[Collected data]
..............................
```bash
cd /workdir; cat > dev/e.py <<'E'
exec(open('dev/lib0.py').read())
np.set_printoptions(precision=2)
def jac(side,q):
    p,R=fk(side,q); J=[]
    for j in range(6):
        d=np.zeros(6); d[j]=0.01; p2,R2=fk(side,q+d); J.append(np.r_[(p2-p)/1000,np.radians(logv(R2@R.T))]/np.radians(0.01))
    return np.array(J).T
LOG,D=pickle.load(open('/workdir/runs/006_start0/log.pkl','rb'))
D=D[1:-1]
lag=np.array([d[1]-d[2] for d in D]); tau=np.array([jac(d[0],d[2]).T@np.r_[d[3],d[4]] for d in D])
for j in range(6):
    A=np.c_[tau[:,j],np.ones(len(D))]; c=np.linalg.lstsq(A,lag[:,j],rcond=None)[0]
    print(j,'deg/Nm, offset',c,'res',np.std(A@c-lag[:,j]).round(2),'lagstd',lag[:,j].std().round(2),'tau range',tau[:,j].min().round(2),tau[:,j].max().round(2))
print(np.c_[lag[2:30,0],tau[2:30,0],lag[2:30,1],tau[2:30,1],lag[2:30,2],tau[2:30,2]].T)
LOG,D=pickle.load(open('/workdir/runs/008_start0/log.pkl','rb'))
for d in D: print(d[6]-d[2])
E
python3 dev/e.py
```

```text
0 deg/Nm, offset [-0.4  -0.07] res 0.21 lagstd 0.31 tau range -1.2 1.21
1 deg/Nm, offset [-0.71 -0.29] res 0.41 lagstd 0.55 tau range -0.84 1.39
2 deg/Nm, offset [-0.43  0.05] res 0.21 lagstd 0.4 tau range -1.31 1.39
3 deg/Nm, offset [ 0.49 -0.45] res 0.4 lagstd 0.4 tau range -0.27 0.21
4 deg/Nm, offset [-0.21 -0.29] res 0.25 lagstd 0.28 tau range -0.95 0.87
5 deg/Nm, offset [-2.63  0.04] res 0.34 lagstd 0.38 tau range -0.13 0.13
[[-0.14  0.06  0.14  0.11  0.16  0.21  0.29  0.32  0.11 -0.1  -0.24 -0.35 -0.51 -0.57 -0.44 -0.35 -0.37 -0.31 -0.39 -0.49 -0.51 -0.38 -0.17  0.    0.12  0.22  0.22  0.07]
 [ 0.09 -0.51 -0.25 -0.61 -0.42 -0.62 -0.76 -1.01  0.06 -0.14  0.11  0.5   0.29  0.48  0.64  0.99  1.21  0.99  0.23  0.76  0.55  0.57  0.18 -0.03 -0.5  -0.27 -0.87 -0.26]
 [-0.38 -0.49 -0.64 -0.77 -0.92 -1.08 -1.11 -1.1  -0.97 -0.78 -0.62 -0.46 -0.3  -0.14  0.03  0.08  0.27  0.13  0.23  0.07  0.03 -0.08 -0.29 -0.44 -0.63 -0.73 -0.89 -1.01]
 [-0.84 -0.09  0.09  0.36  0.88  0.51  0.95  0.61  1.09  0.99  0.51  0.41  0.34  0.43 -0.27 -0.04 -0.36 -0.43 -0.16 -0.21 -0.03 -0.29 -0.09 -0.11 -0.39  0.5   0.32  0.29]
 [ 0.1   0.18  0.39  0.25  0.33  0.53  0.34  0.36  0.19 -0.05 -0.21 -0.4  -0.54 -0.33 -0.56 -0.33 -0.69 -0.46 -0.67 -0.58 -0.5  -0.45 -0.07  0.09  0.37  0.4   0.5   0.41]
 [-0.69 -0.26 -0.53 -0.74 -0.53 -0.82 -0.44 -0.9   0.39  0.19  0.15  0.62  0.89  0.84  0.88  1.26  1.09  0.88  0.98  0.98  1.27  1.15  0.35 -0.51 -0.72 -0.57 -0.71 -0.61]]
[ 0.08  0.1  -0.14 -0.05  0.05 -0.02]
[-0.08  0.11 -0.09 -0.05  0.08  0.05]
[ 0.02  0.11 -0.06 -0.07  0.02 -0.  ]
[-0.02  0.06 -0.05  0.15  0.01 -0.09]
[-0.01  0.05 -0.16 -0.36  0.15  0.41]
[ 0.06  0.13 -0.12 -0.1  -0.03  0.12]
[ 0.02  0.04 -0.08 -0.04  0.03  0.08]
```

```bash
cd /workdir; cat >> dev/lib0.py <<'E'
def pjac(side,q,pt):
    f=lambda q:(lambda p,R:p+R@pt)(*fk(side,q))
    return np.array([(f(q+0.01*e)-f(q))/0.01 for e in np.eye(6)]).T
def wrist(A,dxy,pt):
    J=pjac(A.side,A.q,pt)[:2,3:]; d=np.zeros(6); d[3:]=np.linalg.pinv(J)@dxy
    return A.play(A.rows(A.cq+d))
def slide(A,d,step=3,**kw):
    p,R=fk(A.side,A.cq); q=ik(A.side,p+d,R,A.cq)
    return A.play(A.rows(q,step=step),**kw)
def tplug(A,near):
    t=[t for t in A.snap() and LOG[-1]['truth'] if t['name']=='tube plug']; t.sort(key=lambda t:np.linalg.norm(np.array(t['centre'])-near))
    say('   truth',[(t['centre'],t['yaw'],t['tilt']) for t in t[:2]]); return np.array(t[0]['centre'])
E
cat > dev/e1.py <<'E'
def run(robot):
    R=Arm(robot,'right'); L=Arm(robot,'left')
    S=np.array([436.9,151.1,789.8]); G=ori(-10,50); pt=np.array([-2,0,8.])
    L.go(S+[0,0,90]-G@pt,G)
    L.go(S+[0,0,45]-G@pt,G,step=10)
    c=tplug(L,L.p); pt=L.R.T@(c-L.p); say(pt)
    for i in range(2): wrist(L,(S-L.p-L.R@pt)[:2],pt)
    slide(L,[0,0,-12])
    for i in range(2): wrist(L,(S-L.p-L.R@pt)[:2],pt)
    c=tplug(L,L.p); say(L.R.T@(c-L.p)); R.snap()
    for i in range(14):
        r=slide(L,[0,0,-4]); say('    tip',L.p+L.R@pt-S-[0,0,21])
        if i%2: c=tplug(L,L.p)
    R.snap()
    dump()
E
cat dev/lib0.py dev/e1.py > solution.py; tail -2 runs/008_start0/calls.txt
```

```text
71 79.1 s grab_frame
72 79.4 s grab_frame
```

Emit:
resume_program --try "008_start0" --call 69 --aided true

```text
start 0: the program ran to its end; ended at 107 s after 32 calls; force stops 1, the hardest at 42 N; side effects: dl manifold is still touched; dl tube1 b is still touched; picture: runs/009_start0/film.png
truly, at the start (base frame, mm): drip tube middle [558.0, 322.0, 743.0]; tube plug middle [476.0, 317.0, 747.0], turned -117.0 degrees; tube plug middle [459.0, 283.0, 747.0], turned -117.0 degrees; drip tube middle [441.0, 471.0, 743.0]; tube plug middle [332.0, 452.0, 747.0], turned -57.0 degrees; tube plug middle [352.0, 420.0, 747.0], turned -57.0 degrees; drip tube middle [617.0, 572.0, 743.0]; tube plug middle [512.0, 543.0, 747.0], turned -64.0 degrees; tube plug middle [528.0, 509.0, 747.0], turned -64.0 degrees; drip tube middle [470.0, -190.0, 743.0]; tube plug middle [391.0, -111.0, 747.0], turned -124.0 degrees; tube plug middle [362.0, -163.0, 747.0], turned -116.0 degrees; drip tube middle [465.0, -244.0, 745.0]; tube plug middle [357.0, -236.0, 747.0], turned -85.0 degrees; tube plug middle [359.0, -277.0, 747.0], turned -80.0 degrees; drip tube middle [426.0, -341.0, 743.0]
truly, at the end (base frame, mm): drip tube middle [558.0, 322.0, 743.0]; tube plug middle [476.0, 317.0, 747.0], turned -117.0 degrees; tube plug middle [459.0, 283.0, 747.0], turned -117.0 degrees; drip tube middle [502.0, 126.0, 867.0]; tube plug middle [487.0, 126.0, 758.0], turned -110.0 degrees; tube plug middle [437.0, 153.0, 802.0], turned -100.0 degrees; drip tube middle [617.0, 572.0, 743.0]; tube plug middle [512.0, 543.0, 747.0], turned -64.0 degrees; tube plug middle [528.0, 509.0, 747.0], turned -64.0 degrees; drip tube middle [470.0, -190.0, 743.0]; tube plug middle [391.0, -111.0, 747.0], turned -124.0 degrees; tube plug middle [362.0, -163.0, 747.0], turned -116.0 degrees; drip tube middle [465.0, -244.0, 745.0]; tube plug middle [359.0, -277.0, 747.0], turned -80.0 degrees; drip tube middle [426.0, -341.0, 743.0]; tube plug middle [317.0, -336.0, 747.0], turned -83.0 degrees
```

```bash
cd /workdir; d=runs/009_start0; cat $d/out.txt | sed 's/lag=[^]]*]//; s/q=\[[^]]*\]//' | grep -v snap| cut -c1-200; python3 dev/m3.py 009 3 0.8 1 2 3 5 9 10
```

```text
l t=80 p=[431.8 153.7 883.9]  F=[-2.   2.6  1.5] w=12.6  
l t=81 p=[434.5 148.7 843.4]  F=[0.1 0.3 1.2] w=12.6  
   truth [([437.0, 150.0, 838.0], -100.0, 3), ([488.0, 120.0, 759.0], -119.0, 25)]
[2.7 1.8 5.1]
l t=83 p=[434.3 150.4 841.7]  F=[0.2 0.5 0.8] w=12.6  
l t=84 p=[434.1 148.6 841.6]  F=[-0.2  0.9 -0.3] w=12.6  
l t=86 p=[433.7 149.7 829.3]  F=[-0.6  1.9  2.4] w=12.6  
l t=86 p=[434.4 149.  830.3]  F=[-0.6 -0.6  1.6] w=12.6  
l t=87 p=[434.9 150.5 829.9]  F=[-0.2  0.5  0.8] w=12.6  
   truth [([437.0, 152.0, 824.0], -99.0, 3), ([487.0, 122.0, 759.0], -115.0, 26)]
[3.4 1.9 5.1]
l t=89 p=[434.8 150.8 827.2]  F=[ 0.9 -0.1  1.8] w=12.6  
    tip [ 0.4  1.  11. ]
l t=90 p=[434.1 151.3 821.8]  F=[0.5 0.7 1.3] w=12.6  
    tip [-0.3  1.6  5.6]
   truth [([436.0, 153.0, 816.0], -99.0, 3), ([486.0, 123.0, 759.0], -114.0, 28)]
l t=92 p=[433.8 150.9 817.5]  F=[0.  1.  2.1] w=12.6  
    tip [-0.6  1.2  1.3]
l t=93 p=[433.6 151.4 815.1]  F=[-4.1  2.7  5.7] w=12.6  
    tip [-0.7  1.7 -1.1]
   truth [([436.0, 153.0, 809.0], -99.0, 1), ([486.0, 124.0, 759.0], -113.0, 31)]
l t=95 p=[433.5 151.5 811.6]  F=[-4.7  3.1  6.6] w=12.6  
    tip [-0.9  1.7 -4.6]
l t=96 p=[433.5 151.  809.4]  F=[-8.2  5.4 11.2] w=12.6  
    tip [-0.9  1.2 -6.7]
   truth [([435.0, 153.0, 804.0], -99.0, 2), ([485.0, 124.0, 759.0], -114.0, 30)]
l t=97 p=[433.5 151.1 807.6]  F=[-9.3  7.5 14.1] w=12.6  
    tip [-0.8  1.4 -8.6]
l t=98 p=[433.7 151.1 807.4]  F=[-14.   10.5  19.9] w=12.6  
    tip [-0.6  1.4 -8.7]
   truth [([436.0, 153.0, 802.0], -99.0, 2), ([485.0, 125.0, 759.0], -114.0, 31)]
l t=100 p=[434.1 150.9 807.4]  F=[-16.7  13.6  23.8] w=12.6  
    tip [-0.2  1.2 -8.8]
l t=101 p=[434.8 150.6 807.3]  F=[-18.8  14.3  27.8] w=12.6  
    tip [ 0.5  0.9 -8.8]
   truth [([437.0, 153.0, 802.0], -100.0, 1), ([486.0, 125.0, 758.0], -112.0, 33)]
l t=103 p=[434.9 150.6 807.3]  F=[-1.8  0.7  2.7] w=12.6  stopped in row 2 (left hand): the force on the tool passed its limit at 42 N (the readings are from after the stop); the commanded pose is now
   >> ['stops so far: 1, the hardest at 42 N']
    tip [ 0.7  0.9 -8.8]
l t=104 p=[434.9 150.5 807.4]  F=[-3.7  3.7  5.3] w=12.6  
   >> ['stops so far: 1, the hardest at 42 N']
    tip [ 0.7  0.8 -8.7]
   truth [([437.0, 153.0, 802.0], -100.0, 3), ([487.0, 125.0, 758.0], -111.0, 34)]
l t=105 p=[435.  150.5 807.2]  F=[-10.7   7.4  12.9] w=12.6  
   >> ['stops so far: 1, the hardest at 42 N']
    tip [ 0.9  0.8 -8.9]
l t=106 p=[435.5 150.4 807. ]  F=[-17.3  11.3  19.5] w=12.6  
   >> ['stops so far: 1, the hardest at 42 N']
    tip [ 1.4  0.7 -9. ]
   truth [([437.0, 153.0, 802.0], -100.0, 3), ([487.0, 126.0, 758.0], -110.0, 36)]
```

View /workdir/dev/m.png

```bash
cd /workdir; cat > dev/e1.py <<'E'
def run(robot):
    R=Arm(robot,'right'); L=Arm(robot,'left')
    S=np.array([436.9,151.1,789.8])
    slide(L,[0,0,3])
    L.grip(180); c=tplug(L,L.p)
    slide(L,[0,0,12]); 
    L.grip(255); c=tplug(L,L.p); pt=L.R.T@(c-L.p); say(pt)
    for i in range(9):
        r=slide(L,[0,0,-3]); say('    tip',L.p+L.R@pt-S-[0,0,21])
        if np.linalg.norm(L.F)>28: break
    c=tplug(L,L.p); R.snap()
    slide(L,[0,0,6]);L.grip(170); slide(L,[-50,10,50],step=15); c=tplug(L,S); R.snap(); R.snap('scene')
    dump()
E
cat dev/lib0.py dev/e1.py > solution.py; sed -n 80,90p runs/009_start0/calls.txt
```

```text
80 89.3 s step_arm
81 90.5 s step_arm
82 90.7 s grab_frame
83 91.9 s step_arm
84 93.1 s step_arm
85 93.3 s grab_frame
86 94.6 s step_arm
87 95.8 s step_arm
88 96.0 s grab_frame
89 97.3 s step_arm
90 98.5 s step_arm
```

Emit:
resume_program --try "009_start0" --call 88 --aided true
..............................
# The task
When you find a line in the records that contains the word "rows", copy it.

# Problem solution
    return A.play(A.rows(A.cq+d))
    return A.play(A.rows(q,step=step),**kw)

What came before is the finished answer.